Cet après-midi d’été, en empruntant seul ce petit chemin de la Creuse profonde, j’avais rendez-vous avec une charmante clairière. Un arbre de ma connaissance m’y attendait. Il fait très beau en ce mois d’août déjà bien entamé. Passé les prés où paissent de solides charolaises, la forêt se referme à nouveau. Le chemin s’avance vers ce que ma mémoire a retenu comme étant une clairière. Mais ce n’est pas une clairière… Mon rendez-vous en plein haut pays marchois est en fait un sous-bois dégagé au milieu duquel s’élève un magnifique orme. Un individu dont la forte personnalité lui vaut le respect de ses congénères autant que celle des forestiers. Les premiers n’ont visiblement pas hésité à dévier la croissance de leur tronc, et ne donnent que de courtes branches dépourvues de feuilles sur leur face orientée vers le vénérable. Les seconds ont accompagné une si majestueuse et généreuse propension à étendre branches et rameaux d’un entretien assurant place libre autour de l’arbre charismatique.

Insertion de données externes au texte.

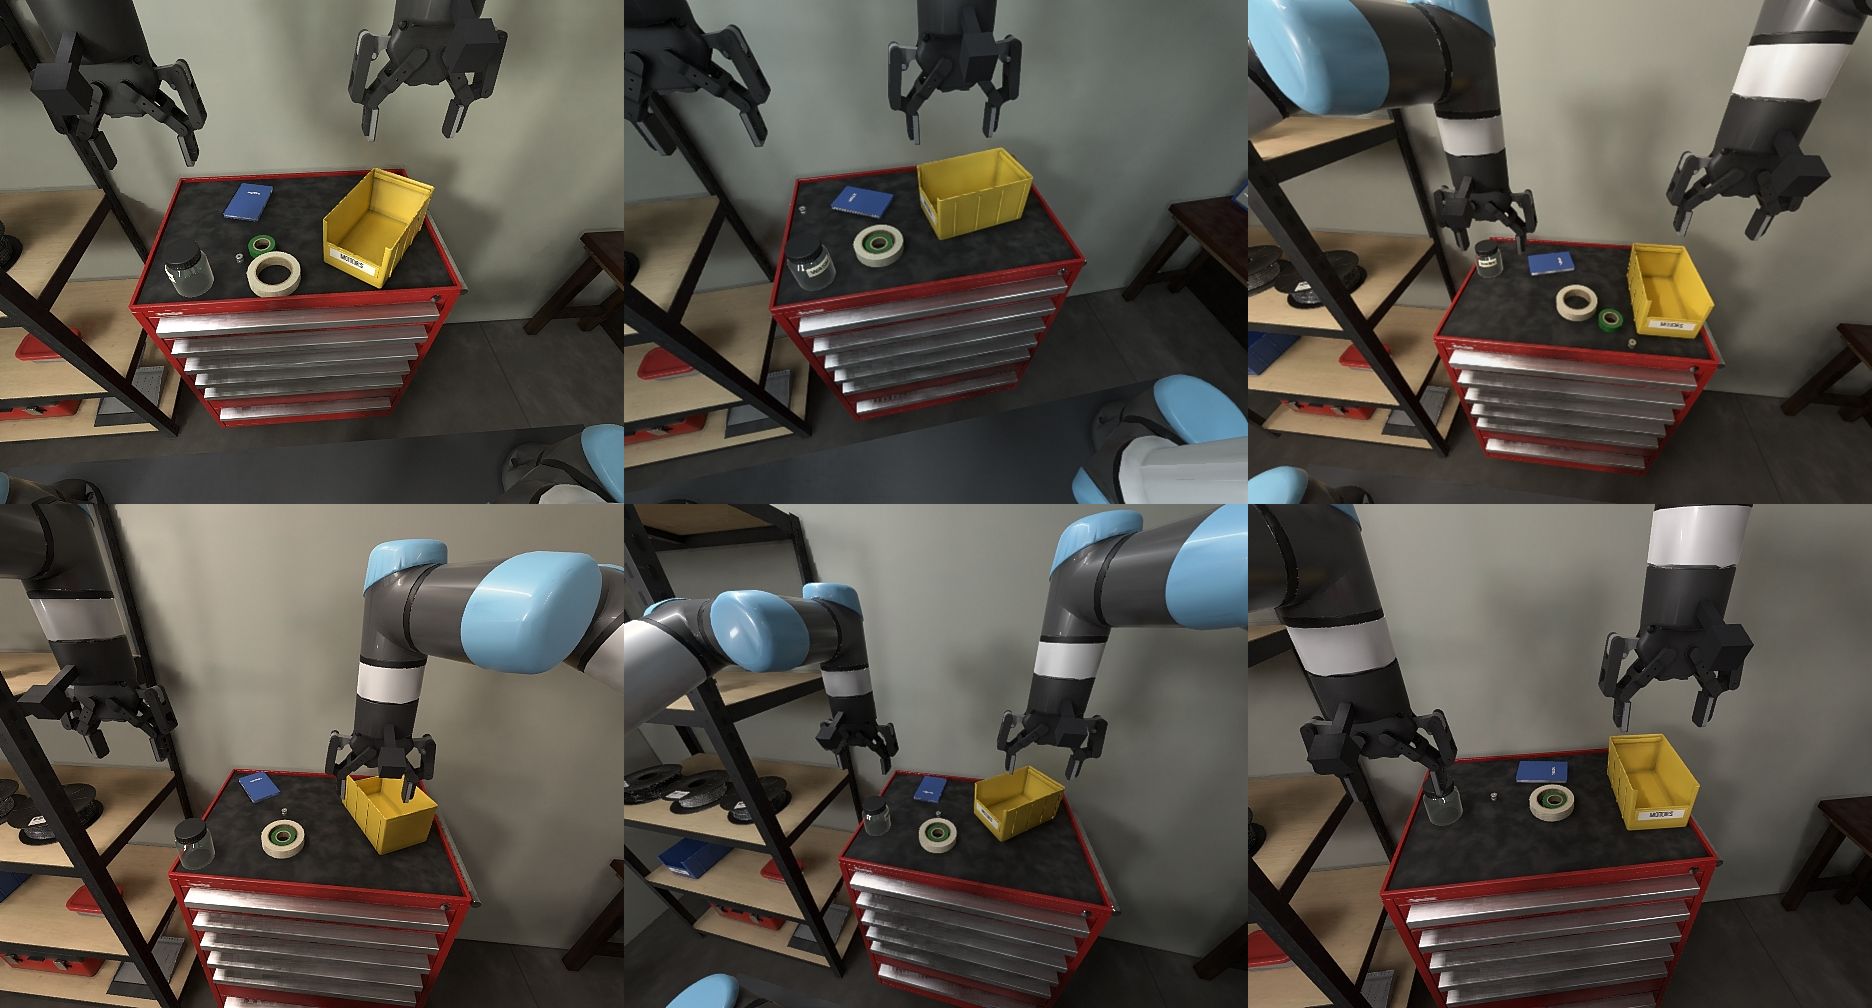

Ce n’est pas une clairière, donc, laquelle se définit comme « un endroit d’une forêt dégarni d’arbres. » Pourquoi ce mot s’est-il imposé alors que j’en connais la définition ? En tailleur sur un  rocher, face à mon arbre, je me laisse gagner par l’extraordinaire paix que dégage ce lieu. Sous le couvert, une lumière d’une grande douceur perce les frondaisons. Dans un air immobile, reflets de verts tendres, subtiles effluves d’humus, murmures d’insectes affairés… De cela je me souviens car, pour ces retrouvailles estivales, le décor est en tout point identique à la précédente rencontre. Et si mon esprit a conservé « clairière » en mémoire ce n’est que par un évident jeu d’association : assis au milieu de cet espace à la fois dégagé et voûté de feuillages, les yeux ouverts, mon esprit semble gagné d’une pénétrante clarté. Oui, il règne dans ce lieu précis, à ce moment précis, une sérénité si puissante qu’elle offre à l’esprit du visiteur, sans mantra ni posture, sans mudra ni technique, un accès direct et spontané à une conscience claire et légère. Comme par magie, l’esprit se calque immédiatement sur l’ambiance de ce sous-bois baigné d’une lumière d’or que filtrent feuillus et résineux. Présence absolue d’un esprit devenu pure attention, à la fois alerte et comme vidé de toute pensée. De cette vacuité impromptue où je reste un long moment une pensée finit toutefois par faire surface : je dois me souvenir de ce moment et de ce lieu comme d’une métaphore de ce que doit être un coeur en paix. Au milieu des épreuves et chocs de la vie, je dois conserver en mémoire cette image d’un coeur se concevant comme une « claire clairière » au moment le plus chaud de la journée. Un coeur ouvert sous le couvert. Je dois être capable de visualiser mon coeur comme cet espace bienveillant, accueillant, rassérénant. Il me faudrait pouvoir à tout moment, en toute situation, retrouver cette même fraîcheur d’esprit, cette même disponibilité, cette même légèreté, cette même présence. Cette même clairvoyance. Dans cette clairière qui n’est pas une clairière, c’est pourquoi je l’appelle une clairière (Soûtra du Diamant). Auprès de mon arbre, j’eus le clair désir d’un coeur en paix. Auprès de mon arbre, cela me rendit plus qu’heureux : plein.